Here it stands out, for example, that the Eskimos can distinguish up to 40 types of white, while the same thing happens to the inhabitants of the jungle with green. Do they have different abilities than ours? He insists that in these types of situations, the social and educational part, and the person's environment, come into play a lot, because in the end what we see is not only determined by our visual capacity, but also by training. "If you are surrounded by different shades of green, for example, you eventually learn through habit and exposure to distinguish more shades than other people," Lillo emphasizes.

In fact, he maintains that this would also happen to people who are dedicated to fashion, decoration, or graphic designers or painters, who are constantly very exposed to different colors. "In the end they learn to distinguish so many shades, while for other people the colors are very similar to each other. Of course, I don't know if they distinguish them better because genetically they are also predisposed to also be able to differentiate those colors, or because they are continually exposed to the different tones. In the end it's a bit of both," he remarks.

On the other hand, we question this expert about the blue eye color that, as she claims, does not exist, and whose explanation is based on the fact that human beings and many vertebrates do not have blue pigment, we do not generate it, so the one we see in the eyes is due to a similar optical effect and through which we see the blue sky.

"We only have two types of pigments, melanin, in our body: one dark brown and another like reddish orange. The mixture of the two causes us to have different colors in our eyes. In the case of blue eyes, we see them that way because Those eyes have very little melanin of the two types that we have mentioned, and this means that when any type of light enters the eyes, in the same way that light is dispersed in the atmosphere, and that is why we see the blue sky, so It does it in the eye, where it also disperses because it cannot be absorbed by melanin," says Conchi Lillo.

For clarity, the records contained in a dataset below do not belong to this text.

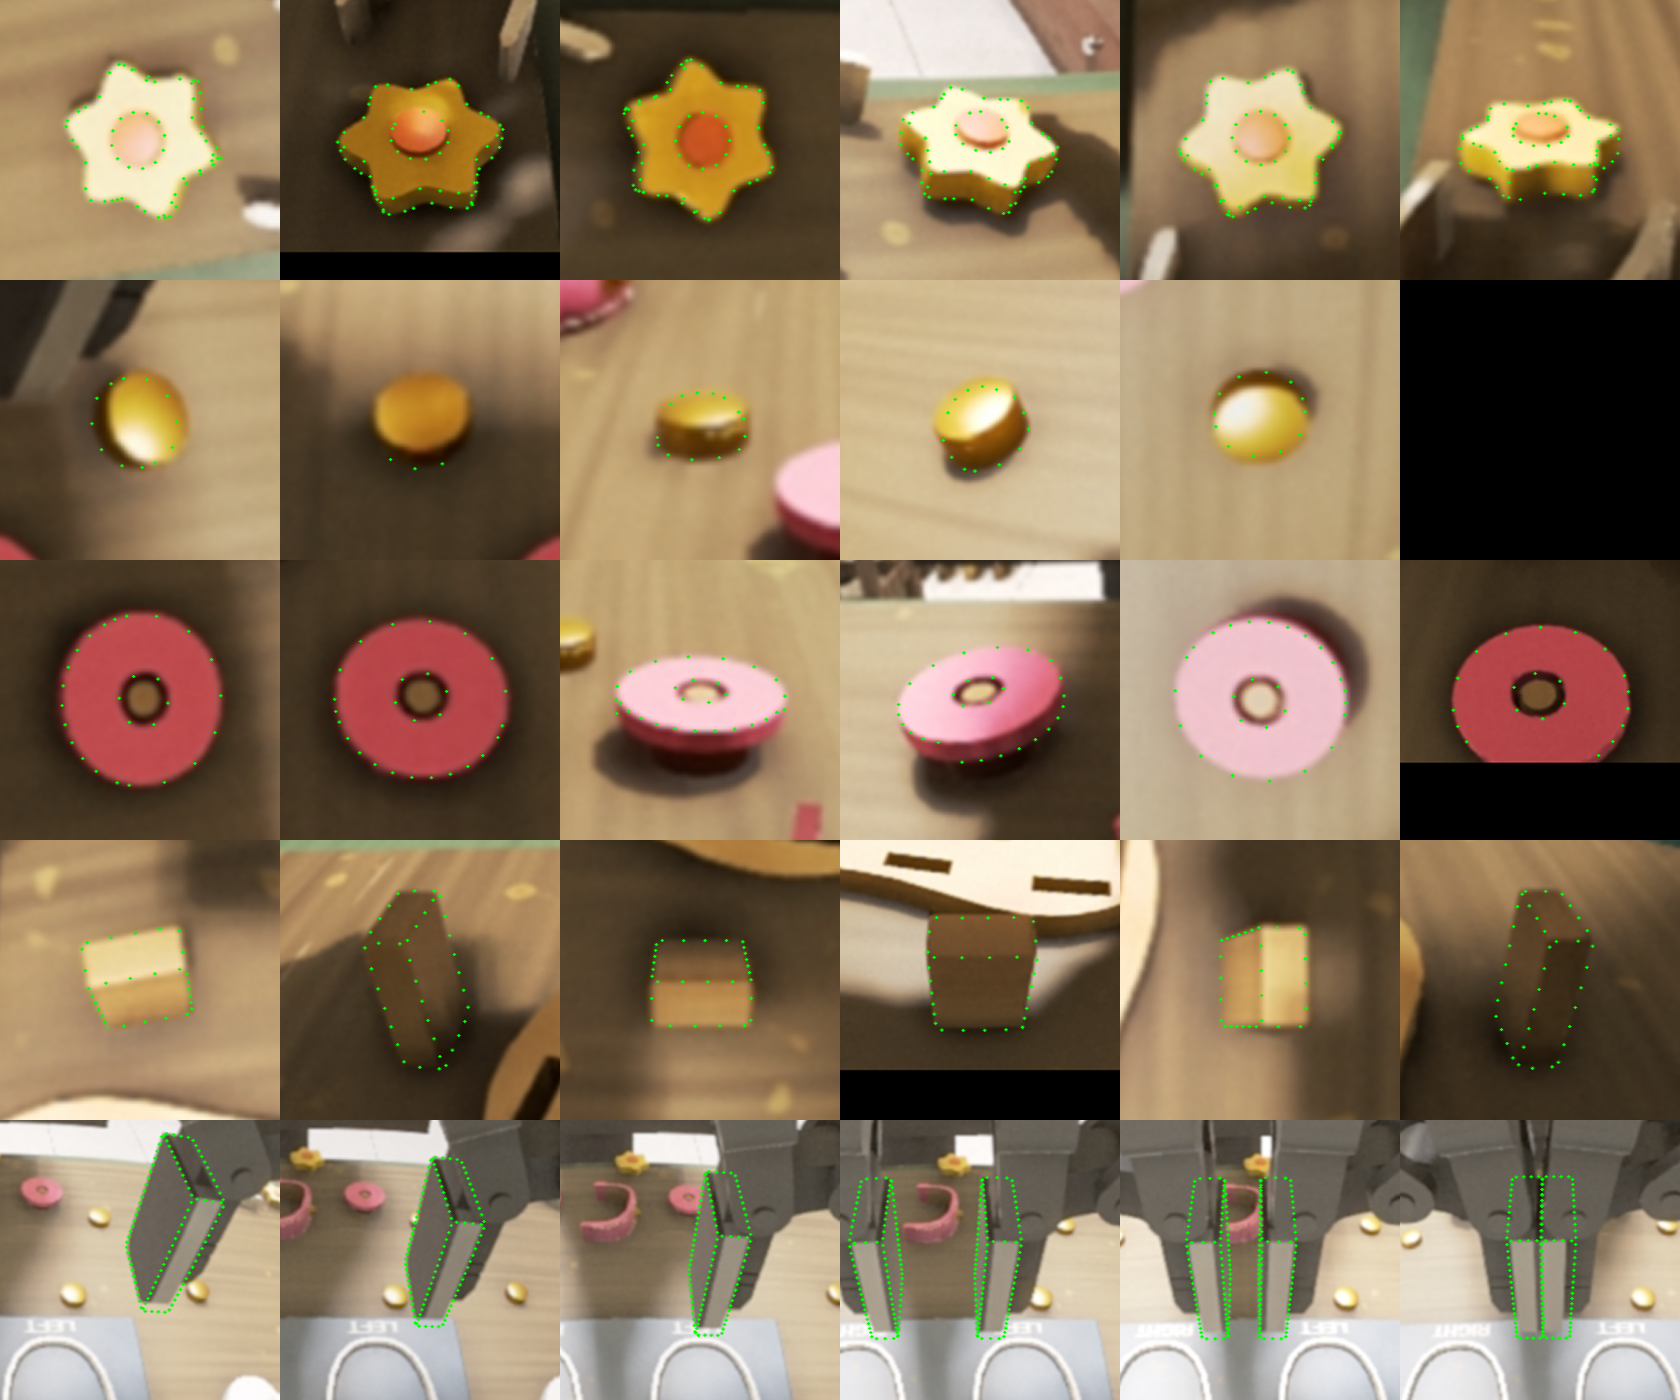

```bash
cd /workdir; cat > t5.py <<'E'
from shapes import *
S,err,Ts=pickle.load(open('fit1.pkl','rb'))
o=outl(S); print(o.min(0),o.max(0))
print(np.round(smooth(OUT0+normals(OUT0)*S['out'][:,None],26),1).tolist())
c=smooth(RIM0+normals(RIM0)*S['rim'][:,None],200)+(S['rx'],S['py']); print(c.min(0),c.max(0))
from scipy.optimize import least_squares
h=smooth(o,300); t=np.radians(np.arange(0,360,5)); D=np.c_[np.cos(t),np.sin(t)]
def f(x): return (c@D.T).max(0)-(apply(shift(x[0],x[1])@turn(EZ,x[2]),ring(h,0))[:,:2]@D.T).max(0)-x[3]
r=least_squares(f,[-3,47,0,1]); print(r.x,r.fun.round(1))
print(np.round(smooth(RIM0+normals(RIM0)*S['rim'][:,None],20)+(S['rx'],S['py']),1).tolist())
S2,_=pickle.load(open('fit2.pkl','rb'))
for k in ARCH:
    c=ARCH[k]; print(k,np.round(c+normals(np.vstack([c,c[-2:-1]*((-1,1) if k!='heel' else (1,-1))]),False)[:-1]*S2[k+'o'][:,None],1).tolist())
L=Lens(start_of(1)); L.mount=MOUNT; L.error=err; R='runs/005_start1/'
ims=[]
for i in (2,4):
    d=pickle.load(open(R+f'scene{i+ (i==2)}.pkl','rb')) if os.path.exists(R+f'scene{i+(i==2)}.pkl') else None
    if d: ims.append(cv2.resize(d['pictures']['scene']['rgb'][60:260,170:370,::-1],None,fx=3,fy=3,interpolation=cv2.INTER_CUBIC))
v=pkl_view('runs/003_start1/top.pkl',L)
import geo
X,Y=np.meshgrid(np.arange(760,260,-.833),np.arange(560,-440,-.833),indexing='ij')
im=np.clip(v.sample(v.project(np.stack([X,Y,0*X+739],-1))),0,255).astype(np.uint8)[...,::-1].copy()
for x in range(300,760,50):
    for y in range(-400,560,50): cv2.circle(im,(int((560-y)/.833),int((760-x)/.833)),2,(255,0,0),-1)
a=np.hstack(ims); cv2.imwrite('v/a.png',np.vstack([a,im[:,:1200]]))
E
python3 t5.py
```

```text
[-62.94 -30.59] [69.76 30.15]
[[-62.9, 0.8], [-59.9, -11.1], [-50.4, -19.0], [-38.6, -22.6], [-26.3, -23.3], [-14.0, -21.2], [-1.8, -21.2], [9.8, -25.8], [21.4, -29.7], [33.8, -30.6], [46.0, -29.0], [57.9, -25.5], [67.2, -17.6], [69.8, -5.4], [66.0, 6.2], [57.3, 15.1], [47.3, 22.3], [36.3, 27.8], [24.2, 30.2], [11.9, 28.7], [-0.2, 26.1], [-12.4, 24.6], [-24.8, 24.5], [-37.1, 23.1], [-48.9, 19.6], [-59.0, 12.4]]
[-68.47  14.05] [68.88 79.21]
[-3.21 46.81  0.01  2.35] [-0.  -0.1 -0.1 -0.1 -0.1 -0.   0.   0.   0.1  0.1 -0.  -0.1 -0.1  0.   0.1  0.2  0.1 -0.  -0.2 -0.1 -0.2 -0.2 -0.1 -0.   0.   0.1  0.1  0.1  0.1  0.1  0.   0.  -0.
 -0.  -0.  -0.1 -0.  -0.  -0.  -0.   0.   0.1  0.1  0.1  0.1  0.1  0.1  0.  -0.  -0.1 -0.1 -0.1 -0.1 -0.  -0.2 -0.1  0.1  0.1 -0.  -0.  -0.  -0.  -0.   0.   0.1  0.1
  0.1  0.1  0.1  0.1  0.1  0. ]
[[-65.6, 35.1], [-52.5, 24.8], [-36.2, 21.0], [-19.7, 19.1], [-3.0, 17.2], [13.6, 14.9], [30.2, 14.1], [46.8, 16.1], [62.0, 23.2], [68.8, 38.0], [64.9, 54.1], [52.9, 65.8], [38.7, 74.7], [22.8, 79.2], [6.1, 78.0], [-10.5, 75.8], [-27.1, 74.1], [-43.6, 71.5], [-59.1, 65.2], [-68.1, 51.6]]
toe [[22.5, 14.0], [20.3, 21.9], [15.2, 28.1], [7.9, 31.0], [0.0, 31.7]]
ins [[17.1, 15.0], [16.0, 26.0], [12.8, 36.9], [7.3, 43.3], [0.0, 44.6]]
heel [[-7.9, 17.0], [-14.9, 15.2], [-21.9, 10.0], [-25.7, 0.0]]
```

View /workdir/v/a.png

Finally, we are all clear that it is around one year when the color of children's eyes is defined and remains more or less what they will be like in adulthood, but for a large part of the population it is unknown that the color of the eyes changes over the years: "From the moment you are born, the color of your eyes changes, and even specks appear in your eyes that you did not have, some areas are lighter or darker, or the amount of melanin inside can change. of an eye due to the amount of light that is illuminating your eye at a given moment; and the consolidation of the pigmentation of your skin, your hair, and your eyes changes over the years.

Although we may not realize it, it also states that the eye is irrigated by blood vessels, and if there is a problem, such as diabetic retinopathy, there may also be some small change in the pigmentation of the iris over the years.

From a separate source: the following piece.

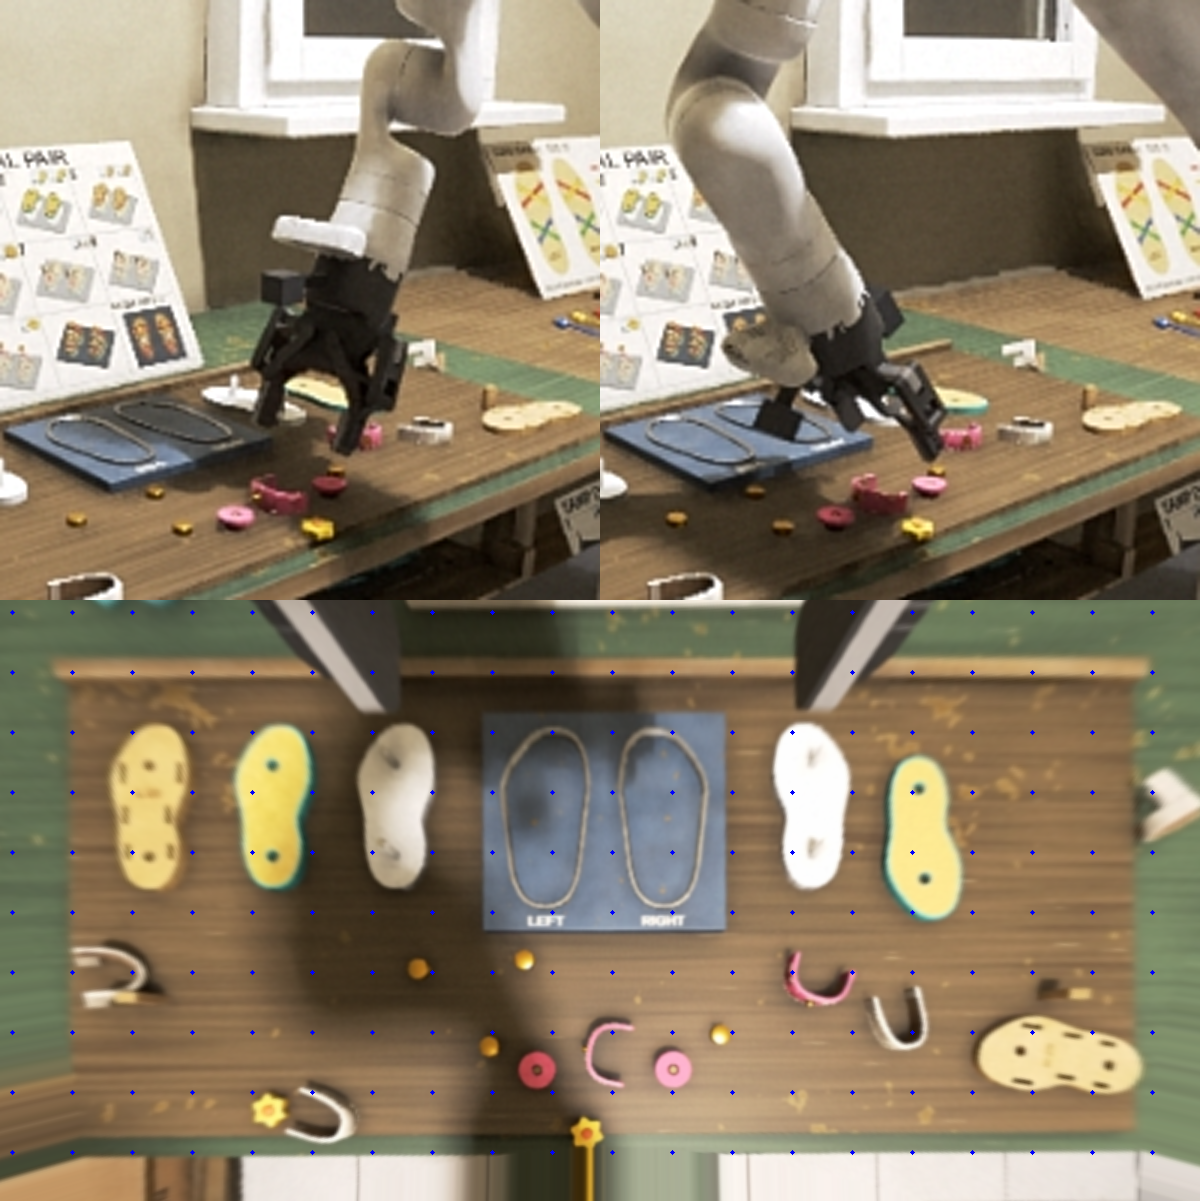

"The color of our eyes and our skin depends on the sum of many factors and one of them is the amount of melanin we have. This comes from the expression of 400 different genes. So the color of your skin, your eyes, and your hair is determined by the number of those 400 genes that have been expressed," he adds.

Furthermore, the biologist and doctor in Neuroscience points out here that children are born with poor pigmentation and little by little it is consolidated and that is why it is essential to protect them from ultraviolet radiation on the skin and eyes, because they do not have consolidated pigmentation. pigmentation: "You should also wear sunglasses to protect yourself from the sun's ultraviolet radiation. We are aware of the importance of protective cream on the skin, especially in children, but we forget about the eyes."